It’s hardly controversial to suggest that the 24/7 mass media matrix in which untold millions are immersed might be doing much more harm than good. But what if this addictive, obsessive diet of gaudily-lit screens and never-ending noise was actually the core of an agenda to mesmerize and manipulate humanity toward much darker ends? With our collective disconnect from reality already well underway, trash culture – sometimes disguised as art – is creating a subspecies for whom the distinction between fact and fiction will soon no longer exist. People with a susceptibility to being programmed – or even possessed – by outside influences. And the purpose? The harvesting of human sentience for the seeding of machine intelligence.

In his latest book The Kubrickon: Attention Capture and the Inception of AI author Jasun Horsley explores these ideas using the work of film director Stanley Kubrick as a starting point. Far from being the unadulterated genius of the screen so many fans and critics like to believe, Horsley portrays Kubrick’s work and the man himself as part of an agenda to propagate artificial intelligence through ‘attention capture’, the smoke-and-mirrors magic woven by mass media and the global network through which it spreads. While much of this may be familiar to regular readers, current developments in AI are creating a dark new dimension to the technological takeover of our lives, one that reaches beyond the merely physical. It is the colonization and transformation of human consciousness.

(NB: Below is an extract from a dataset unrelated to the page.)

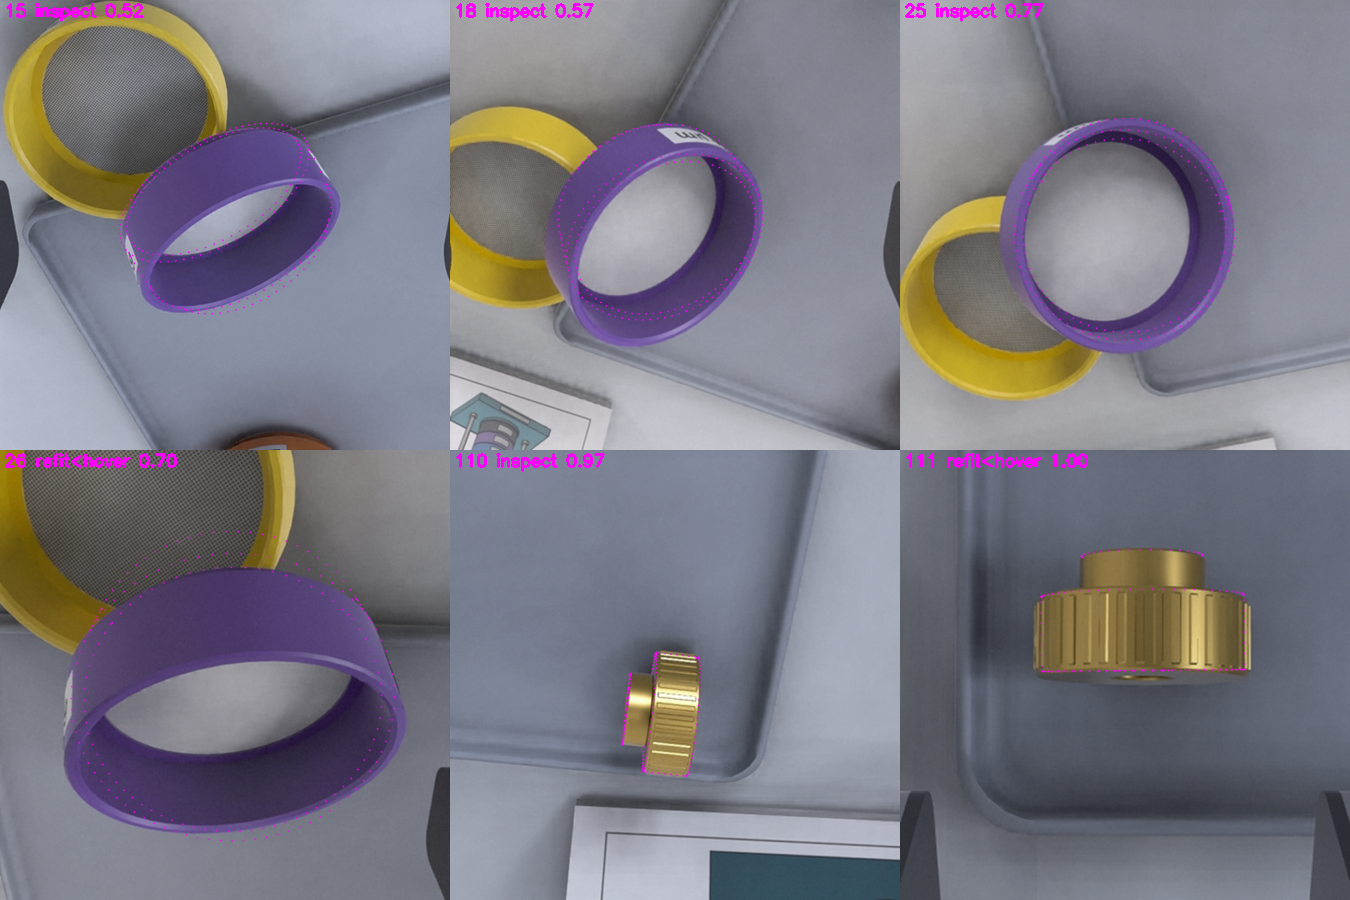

“You can’t really avoid having heard about Kubrick,” says Horsley, “and even having some opinion about him if you’re in the Western world, certainly if you’re into mass media anyway, culture. He’s a big fish. The fish that I’ve gone after in the past, they’ve been of varying sizes. Whitley Strieber, for example, is a big fish in a small pond. Aleister Crowley, he’s a very big fish in terms of influence, but he’s still fairly marginal. Kubrick’s just a big fish in a big pond. He’s a worldly influence. He’s considered one of two or three most influential film-makers. Film is considered the most influential art form in the 20th century, and to me, most influential means most effective and most useful as propaganda. My first books were about movies, as a film critic, but even in those days I considered those books Trojan Horses. I wanted not just to express and explore my love of film, but I was also aware of the hidden metaphysical evil that was underneath the system, including Hollywood.” (1)

METAPHYSICAL EVIL

The words ‘metaphysical’ and ‘evil’ can begin to point us toward the ‘dark new dimension’ mentioned above which, in the end, may be revealed as something ancient and primordial. The study of myths and archetypes taps into these shadowy realms, hinting at hidden depths within the human mind. Many of these myths and archetypes resonate repeatedly throughout culture, in whatever form it takes. While many creators are unconscious channels for external forces, in Kubrick’s case, Horsley believes him to have been not only aware of such forces, but actively working for or with them. Reading The Kubrickon, one is struck by a sense of Kubrick on occasion having something like contempt for his audience, if not for the art of movie-making itself.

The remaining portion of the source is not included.